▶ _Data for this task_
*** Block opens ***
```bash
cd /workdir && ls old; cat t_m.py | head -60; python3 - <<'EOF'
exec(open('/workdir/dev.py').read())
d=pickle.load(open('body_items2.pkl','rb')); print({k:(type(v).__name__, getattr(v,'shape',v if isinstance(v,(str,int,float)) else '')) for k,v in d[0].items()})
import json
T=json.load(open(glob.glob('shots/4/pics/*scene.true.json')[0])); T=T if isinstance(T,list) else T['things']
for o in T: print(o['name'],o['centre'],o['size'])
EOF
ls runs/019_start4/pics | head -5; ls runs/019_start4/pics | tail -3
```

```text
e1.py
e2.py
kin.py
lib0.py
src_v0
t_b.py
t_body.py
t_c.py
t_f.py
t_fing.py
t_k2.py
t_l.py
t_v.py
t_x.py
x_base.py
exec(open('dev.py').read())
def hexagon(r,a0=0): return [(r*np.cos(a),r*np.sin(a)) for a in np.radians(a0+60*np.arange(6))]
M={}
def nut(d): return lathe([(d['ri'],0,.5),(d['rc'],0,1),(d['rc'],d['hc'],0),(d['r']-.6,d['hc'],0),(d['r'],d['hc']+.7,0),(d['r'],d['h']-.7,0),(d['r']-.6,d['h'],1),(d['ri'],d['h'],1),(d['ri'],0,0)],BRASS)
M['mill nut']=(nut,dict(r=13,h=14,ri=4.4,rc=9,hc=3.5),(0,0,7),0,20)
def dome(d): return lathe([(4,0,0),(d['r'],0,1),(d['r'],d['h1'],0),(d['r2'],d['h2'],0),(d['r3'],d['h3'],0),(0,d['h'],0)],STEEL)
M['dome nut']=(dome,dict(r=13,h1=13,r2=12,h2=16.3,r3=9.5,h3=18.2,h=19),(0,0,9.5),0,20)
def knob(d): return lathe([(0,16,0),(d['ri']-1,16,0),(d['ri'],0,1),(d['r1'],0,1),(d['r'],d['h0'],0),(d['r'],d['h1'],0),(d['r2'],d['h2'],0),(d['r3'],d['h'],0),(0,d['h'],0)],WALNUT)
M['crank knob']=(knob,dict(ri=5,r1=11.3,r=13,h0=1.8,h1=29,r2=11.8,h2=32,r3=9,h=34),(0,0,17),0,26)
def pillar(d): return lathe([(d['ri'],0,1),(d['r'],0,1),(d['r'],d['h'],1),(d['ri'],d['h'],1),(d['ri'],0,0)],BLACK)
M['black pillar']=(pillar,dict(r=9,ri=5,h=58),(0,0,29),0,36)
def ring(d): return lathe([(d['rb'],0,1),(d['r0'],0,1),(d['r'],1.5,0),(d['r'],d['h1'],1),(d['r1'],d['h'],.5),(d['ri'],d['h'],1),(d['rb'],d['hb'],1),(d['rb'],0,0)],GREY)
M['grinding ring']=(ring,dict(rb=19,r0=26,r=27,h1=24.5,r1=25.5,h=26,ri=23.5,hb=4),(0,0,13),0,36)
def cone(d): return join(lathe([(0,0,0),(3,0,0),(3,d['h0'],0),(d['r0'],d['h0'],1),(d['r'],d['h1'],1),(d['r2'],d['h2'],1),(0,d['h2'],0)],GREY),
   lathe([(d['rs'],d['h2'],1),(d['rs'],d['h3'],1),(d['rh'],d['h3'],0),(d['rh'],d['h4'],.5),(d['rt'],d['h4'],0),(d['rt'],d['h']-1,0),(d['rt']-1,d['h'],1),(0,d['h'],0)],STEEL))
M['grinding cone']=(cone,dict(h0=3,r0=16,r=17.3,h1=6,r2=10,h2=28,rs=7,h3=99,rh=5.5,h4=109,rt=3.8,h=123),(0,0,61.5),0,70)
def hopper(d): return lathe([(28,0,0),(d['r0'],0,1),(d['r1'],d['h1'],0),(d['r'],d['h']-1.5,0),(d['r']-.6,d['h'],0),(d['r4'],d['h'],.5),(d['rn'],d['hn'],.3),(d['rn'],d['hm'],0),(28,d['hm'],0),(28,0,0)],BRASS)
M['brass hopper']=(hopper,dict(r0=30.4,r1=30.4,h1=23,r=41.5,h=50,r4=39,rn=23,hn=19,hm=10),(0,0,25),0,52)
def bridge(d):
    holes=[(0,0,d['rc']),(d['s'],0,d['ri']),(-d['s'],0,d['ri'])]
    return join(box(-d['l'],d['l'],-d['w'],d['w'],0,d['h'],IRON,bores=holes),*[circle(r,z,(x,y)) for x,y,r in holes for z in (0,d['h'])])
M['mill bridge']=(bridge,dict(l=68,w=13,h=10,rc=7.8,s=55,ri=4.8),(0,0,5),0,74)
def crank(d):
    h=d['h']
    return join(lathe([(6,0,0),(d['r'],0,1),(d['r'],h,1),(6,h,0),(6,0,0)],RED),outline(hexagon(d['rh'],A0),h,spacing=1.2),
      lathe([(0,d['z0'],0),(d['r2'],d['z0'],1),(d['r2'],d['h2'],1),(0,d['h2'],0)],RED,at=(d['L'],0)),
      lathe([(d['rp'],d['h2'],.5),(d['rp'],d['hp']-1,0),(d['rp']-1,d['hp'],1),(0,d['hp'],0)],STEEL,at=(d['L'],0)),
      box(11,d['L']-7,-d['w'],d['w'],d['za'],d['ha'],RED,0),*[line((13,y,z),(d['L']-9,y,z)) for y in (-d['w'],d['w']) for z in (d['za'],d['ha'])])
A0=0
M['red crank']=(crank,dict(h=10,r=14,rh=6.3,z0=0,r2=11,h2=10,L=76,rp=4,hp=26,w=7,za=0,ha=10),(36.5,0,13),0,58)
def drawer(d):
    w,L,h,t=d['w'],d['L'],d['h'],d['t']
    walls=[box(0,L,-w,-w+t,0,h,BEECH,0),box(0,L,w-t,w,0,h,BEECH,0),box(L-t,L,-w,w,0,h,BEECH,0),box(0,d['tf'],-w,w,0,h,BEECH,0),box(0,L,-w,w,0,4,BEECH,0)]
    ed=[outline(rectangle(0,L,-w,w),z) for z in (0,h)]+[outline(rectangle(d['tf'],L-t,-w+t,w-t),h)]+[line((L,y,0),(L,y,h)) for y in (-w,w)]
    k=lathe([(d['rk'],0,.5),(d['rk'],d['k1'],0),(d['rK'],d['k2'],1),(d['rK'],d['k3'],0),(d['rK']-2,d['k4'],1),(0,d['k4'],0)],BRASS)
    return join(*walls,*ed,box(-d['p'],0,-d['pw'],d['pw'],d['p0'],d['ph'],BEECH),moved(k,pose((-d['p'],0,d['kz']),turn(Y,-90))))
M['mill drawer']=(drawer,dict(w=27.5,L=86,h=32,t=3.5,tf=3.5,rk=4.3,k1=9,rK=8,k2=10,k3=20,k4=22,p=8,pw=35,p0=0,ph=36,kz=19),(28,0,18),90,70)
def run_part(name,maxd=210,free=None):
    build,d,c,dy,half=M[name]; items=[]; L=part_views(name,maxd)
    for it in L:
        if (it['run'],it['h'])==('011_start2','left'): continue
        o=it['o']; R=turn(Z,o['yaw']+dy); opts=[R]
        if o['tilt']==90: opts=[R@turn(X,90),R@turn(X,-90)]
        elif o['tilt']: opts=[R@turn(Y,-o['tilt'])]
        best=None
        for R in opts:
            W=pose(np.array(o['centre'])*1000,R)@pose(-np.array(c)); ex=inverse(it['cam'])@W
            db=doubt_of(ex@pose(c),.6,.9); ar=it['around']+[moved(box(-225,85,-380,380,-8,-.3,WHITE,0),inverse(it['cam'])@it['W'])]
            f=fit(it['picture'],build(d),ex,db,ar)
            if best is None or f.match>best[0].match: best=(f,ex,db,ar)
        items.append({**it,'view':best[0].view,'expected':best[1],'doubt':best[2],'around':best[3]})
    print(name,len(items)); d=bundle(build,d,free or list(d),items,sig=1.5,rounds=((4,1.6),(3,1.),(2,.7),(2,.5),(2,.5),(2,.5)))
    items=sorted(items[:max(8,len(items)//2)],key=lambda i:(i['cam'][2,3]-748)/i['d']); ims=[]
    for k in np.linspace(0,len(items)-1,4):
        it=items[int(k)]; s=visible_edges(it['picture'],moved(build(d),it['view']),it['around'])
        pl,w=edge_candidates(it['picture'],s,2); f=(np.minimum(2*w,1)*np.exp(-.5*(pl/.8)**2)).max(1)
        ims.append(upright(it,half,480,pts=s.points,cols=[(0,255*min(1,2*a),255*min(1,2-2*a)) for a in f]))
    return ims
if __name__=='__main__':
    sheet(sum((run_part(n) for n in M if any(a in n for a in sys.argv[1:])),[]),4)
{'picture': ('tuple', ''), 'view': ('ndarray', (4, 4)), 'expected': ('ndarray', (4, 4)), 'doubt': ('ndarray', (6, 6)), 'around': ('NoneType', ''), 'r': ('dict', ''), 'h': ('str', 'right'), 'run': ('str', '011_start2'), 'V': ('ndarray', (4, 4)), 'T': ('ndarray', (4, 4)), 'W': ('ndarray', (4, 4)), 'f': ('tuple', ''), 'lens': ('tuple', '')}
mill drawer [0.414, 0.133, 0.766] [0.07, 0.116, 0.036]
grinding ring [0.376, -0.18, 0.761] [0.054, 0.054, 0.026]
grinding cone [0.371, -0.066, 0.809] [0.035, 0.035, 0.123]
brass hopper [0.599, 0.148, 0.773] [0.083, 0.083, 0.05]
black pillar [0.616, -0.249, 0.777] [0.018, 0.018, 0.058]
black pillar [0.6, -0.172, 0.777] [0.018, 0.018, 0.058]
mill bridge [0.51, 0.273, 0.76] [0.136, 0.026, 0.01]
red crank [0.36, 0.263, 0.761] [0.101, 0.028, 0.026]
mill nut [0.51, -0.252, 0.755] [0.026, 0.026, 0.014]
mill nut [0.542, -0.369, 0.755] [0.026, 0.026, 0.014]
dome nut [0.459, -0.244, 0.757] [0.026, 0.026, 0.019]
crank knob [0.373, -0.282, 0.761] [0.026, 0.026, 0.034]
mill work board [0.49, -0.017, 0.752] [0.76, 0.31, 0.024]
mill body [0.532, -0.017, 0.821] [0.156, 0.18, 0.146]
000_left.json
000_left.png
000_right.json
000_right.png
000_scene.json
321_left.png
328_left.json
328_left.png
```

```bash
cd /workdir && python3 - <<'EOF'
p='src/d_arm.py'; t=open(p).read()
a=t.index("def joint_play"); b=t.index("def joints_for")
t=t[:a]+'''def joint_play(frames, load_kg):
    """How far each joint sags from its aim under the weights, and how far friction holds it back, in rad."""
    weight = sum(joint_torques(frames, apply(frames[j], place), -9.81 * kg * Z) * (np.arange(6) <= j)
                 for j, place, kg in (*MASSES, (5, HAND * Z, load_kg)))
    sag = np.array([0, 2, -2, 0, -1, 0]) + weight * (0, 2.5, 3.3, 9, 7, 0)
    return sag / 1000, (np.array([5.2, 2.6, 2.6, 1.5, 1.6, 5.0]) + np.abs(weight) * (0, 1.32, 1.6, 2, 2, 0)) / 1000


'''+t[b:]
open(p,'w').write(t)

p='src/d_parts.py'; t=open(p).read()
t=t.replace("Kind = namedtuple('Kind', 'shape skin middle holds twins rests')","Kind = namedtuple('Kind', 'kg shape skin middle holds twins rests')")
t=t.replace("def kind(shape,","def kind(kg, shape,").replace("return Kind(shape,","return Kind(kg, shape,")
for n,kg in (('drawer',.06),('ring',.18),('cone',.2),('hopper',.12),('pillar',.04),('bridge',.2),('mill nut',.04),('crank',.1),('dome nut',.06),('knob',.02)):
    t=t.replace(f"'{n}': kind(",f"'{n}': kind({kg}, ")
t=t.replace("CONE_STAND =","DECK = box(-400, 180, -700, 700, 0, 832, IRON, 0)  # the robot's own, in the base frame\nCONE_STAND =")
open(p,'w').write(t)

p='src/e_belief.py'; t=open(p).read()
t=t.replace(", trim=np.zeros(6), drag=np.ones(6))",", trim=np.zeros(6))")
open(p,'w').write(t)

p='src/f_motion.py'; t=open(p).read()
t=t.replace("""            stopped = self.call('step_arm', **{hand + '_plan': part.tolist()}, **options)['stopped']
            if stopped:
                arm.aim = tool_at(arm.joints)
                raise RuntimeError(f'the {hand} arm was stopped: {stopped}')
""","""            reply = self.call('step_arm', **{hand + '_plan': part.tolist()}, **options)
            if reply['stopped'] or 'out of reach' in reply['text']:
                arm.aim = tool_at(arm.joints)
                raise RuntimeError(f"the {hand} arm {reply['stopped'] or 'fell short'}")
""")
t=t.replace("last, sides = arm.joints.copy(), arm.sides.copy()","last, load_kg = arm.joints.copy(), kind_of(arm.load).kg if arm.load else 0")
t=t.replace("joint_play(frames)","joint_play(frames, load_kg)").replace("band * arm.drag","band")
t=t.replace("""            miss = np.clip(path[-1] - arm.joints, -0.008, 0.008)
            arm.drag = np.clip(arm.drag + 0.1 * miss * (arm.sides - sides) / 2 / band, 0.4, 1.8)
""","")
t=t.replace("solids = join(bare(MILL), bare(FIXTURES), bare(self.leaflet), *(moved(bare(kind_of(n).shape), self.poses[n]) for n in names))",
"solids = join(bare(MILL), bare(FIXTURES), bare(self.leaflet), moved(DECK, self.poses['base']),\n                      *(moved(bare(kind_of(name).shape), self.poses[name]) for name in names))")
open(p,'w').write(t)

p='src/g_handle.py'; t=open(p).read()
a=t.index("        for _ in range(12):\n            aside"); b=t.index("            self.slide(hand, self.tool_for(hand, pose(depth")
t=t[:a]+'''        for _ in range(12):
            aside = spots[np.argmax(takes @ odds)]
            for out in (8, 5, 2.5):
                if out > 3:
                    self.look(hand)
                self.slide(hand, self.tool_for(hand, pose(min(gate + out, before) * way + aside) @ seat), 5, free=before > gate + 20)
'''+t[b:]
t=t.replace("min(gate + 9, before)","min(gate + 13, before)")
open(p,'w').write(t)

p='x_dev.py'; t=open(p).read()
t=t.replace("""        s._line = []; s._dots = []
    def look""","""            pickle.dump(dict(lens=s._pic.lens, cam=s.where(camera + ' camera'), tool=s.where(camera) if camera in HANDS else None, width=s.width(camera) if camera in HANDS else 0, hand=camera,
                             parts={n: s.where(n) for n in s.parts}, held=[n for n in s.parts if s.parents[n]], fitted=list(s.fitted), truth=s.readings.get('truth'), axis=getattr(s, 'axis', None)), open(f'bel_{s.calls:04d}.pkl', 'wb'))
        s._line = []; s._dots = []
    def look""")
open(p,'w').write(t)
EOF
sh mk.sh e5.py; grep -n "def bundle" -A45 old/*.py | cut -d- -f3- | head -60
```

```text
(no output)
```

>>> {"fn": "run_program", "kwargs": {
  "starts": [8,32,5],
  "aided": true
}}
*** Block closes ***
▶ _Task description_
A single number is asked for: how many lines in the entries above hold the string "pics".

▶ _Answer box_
2